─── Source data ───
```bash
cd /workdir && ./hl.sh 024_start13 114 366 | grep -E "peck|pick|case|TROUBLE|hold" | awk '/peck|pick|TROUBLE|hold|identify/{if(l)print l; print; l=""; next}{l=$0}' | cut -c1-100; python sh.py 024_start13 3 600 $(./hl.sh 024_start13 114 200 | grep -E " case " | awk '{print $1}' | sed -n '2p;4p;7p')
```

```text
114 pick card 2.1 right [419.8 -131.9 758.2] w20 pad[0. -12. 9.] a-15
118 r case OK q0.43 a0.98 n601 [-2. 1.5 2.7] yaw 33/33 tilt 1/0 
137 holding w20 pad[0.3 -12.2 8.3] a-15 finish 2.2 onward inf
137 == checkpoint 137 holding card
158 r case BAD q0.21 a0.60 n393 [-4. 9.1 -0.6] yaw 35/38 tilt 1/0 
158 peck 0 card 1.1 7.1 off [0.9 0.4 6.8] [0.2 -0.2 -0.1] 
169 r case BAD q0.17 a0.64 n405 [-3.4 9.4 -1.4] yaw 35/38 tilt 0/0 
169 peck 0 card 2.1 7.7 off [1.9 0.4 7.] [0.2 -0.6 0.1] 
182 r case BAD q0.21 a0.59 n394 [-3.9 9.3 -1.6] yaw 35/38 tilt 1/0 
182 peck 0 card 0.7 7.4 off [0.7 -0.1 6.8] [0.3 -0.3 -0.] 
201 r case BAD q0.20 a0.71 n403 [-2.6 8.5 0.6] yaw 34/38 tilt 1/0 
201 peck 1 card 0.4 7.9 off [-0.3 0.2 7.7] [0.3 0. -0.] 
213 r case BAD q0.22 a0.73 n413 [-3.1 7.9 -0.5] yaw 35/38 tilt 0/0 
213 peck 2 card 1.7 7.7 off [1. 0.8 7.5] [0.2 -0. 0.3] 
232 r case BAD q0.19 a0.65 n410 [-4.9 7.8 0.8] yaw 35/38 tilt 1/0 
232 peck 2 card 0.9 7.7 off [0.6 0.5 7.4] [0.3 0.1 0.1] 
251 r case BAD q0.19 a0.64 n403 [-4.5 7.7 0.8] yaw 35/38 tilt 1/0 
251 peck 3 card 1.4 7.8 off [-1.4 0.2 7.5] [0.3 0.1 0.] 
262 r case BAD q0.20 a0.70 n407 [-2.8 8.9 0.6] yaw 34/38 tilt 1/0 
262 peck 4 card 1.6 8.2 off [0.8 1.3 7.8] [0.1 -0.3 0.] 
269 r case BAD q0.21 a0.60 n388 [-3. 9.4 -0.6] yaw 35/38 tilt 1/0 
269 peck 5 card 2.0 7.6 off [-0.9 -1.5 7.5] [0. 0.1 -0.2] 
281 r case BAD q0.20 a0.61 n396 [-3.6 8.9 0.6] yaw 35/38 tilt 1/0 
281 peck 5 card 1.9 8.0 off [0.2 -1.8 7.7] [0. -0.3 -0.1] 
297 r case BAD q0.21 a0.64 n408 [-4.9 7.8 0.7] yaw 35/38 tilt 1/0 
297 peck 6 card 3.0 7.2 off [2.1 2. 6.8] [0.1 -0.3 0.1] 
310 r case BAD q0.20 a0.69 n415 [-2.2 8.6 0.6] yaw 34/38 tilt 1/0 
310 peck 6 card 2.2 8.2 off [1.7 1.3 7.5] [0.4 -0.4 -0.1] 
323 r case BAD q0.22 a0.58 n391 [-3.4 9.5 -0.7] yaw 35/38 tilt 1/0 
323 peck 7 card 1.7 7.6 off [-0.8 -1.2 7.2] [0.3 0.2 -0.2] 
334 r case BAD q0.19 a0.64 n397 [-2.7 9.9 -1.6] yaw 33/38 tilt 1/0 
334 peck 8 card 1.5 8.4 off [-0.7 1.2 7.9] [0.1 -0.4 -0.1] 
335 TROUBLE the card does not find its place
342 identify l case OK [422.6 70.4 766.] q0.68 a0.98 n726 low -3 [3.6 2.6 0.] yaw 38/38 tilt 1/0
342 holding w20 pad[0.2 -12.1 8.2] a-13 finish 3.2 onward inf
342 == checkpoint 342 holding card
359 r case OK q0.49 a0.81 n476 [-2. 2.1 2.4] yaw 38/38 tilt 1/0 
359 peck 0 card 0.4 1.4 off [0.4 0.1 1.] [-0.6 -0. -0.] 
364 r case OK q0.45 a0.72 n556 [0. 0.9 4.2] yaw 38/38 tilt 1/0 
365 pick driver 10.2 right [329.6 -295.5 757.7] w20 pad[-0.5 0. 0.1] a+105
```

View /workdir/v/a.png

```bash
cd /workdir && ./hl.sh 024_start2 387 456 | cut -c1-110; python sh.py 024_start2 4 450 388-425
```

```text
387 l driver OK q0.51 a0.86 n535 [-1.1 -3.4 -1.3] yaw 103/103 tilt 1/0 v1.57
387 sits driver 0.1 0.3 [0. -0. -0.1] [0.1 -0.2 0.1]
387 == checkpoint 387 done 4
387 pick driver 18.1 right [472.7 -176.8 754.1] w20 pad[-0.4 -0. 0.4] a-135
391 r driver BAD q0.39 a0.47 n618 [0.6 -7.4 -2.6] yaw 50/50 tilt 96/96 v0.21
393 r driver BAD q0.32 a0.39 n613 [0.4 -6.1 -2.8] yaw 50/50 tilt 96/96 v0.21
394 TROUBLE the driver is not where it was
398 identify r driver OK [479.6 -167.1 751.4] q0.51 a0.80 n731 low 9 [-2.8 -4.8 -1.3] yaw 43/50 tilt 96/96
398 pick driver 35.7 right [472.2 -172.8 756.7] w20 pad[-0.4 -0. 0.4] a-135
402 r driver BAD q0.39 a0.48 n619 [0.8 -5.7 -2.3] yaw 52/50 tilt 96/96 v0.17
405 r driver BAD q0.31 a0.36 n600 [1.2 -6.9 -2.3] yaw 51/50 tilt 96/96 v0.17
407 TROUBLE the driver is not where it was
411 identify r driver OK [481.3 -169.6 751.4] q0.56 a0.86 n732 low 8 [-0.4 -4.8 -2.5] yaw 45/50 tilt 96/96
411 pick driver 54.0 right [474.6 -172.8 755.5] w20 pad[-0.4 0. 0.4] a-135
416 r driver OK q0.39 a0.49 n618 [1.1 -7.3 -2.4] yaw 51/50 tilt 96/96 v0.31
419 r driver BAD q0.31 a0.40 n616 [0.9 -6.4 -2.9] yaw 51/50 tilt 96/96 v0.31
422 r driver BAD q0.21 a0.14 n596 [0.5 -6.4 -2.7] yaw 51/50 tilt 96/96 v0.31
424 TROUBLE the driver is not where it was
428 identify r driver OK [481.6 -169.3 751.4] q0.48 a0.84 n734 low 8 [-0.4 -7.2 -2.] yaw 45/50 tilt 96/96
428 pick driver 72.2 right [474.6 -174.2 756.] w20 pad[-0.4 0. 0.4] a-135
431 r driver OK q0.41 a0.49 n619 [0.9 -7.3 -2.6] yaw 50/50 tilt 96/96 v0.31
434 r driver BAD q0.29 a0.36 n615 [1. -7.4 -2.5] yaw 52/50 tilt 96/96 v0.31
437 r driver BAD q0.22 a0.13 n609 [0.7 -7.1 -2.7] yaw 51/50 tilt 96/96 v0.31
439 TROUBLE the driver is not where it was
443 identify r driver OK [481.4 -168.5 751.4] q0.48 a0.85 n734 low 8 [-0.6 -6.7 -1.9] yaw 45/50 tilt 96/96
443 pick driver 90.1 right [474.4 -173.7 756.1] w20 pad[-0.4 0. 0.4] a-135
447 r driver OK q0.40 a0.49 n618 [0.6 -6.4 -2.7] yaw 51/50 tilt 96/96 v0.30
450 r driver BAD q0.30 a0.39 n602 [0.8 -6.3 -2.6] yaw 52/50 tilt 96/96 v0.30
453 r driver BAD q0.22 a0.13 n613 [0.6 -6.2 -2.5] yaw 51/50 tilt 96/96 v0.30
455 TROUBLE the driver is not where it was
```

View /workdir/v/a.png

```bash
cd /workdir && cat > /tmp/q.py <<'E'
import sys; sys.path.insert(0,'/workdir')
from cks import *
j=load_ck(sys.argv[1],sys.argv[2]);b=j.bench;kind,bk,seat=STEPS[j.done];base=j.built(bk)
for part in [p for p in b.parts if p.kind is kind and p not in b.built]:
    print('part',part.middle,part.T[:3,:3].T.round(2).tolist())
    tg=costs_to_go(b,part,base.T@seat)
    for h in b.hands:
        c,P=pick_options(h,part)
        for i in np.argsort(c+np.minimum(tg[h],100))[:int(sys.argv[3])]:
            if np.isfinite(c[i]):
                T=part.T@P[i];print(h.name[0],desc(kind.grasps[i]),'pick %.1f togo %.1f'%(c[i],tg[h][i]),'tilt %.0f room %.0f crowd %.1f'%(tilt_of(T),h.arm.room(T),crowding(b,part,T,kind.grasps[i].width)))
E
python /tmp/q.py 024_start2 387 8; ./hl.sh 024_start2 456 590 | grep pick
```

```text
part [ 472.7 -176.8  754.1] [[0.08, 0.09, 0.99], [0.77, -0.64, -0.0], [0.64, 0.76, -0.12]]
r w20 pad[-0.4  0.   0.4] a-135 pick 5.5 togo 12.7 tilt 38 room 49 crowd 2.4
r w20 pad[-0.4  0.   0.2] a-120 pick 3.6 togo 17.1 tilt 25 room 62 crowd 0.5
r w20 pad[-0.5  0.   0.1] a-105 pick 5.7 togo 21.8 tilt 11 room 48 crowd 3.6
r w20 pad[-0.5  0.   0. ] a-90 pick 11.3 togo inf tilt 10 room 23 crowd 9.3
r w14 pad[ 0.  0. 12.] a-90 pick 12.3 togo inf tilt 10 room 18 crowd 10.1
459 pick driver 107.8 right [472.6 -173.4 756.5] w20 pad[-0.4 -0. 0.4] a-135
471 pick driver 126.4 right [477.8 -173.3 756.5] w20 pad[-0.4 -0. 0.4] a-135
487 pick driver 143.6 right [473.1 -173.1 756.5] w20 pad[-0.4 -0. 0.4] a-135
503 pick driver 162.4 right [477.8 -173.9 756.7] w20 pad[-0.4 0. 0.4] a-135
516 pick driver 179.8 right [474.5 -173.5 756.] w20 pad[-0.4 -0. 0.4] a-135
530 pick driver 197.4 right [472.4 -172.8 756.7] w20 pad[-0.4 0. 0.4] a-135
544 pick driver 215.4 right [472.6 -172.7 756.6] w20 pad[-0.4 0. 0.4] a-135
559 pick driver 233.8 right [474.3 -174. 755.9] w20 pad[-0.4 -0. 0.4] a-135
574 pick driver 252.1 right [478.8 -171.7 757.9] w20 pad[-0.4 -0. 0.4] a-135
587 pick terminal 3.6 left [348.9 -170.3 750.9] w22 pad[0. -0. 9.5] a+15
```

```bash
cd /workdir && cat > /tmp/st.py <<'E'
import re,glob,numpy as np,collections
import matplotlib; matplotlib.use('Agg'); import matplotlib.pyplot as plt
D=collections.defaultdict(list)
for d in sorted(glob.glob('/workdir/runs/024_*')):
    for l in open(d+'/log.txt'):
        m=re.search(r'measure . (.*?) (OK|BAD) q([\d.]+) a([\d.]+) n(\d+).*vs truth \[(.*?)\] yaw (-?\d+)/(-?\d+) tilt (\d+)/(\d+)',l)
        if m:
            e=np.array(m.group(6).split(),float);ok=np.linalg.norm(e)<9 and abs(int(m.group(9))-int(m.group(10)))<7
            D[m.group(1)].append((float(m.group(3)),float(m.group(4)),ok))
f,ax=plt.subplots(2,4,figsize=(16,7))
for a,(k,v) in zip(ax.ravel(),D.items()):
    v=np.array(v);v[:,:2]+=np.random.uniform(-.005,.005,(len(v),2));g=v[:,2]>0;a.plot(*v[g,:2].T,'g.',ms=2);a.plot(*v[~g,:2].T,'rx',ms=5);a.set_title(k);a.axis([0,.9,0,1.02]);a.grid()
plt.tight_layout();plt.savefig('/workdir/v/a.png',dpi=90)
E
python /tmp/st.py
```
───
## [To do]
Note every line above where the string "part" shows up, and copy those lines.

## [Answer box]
for part in [p for p in b.parts if p.kind is kind and p not in b.built]:
    print('part',part.middle,part.T[:3,:3].T.round(2).tolist())
    tg=costs_to_go(b,part,base.T@seat)
        c,P=pick_options(h,part)
                T=part.T@P[i];print(h.name[0],desc(kind.grasps[i]),'pick %.1f togo %.1f'%(c[i],tg[h][i]),'tilt %.0f room %.0f crowd %.1f'%(tilt_of(T),h.arm.room(T),crowding(b,part,T,kind.grasps[i].width)))
part [ 472.7 -176.8  754.1] [[0.08, 0.09, 0.99], [0.77, -0.64, -0.0], [0.64, 0.76, -0.12]]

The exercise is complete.